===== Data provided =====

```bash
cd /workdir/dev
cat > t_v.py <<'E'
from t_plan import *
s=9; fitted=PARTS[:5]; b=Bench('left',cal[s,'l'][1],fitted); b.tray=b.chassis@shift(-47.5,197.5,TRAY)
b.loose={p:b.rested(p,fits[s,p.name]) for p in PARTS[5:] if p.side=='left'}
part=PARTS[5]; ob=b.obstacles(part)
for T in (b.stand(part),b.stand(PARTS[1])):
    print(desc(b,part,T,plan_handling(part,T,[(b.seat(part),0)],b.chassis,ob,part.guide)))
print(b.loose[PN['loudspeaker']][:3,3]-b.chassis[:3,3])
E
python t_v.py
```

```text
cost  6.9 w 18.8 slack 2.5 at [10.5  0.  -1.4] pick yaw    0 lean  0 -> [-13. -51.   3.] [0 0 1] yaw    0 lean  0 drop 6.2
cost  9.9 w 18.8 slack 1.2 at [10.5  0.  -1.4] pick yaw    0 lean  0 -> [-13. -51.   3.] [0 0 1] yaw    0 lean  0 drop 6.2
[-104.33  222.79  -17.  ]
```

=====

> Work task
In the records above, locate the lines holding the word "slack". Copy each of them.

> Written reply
cost  6.9 w 18.8 slack 2.5 at [10.5  0.  -1.4] pick yaw    0 lean  0 -> [-13. -51.   3.] [0 0 1] yaw    0 lean  0 drop 6.2
cost  9.9 w 18.8 slack 1.2 at [10.5  0.  -1.4] pick yaw    0 lean  0 -> [-13. -51.   3.] [0 0 1] yaw    0 lean  0 drop 6.2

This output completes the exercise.